May 23, 2022
The COVID-19 pandemic has sent the behavioral health needs of underserved school children soaring. With the onset of the pandemic, children faced school shutdowns, sudden shifts to remote learning, educational loss, social isolation, fear, and trauma related to the loss of a parent or primary caregiver. The resulting spike in anxiety, depression, and suicidal ideation has created behavioral health needs that far exceed the current capacity of schools and health care providers.
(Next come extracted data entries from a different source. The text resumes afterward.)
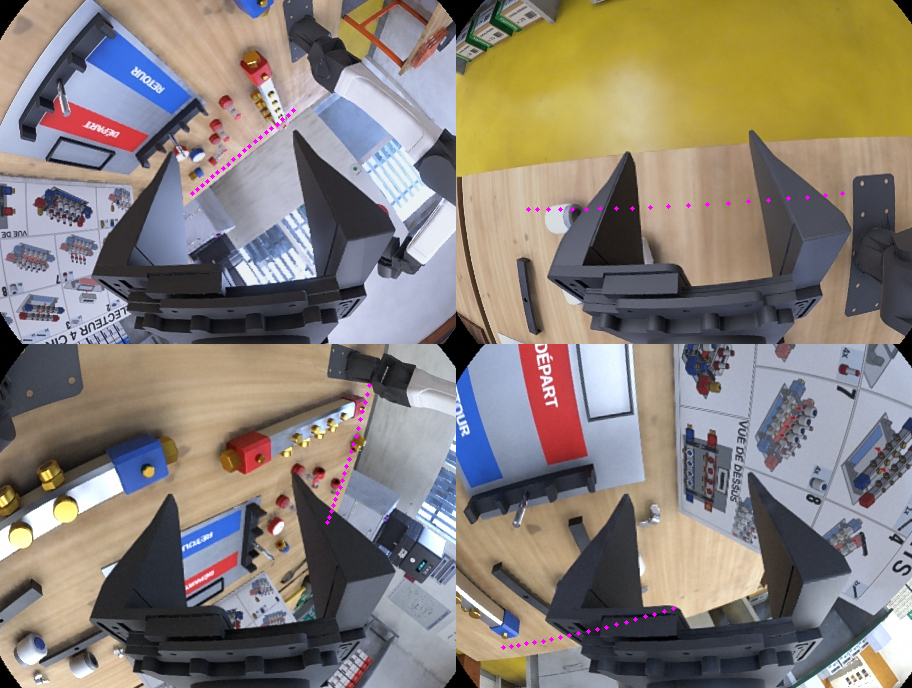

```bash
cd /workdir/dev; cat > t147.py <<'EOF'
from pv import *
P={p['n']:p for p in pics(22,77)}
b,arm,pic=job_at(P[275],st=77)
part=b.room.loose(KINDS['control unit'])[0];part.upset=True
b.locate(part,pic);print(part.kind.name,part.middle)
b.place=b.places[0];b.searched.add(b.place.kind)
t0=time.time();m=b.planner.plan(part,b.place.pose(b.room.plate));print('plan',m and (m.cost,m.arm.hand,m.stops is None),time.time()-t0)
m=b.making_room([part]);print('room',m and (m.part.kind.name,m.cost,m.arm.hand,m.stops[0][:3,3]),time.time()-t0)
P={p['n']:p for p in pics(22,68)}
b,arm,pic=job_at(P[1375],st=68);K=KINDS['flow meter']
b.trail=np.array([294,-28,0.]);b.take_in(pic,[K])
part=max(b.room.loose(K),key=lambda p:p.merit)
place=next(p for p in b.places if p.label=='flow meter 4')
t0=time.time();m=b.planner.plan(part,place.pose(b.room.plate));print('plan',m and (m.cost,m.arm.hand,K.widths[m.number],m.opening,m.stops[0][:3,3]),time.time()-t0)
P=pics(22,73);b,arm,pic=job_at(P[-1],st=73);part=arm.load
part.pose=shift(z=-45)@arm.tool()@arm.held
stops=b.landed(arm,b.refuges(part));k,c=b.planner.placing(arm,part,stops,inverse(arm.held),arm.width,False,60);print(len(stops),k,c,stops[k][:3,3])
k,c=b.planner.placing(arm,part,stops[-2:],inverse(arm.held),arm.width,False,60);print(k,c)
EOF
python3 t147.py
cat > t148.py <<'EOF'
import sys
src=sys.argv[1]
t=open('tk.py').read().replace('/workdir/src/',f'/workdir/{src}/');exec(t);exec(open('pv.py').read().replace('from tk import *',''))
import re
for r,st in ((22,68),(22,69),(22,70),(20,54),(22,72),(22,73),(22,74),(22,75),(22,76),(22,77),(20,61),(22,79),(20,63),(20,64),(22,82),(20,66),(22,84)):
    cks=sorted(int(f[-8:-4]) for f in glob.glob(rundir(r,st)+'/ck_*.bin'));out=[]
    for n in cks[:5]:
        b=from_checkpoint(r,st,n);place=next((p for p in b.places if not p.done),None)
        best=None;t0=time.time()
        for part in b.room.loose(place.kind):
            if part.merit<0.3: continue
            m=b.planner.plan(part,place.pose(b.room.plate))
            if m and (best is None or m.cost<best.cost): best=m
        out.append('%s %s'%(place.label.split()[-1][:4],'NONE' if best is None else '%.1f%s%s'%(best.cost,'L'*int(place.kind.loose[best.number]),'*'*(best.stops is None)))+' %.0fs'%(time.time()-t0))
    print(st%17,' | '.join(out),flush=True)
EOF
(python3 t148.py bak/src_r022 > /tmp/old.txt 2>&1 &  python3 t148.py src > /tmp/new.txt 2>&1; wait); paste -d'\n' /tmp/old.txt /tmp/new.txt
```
School-based health centers, located in public schools in underserved neighborhoods, are ideally situated to address this gap—offering a broad array of medical, dental, behavioral, and preventive health services.
- Julie Blitzer, Ph.D., Outreach and Prevention Psychologist, New York-Presbyterian School-based Health Center Program.
- Scott Bloom, LCSW, former Director of School Mental Health Services for the New York City Department of Education, firstname.lastname@example.org.
- Ronda Kotelchuck, Chairman of the Board, New York School-Based Health Foundation.
- Lisa Perry, Manager of the New York School-Based Health Foundation’s Behavioral Health Program, email@example.com.
Panelists discussed different approaches for addressing behavioral health in schools, as well as successes and challenges that school-based health centers are experiencing as they strive to meet this new wave of need among New York’s underserved children and their families.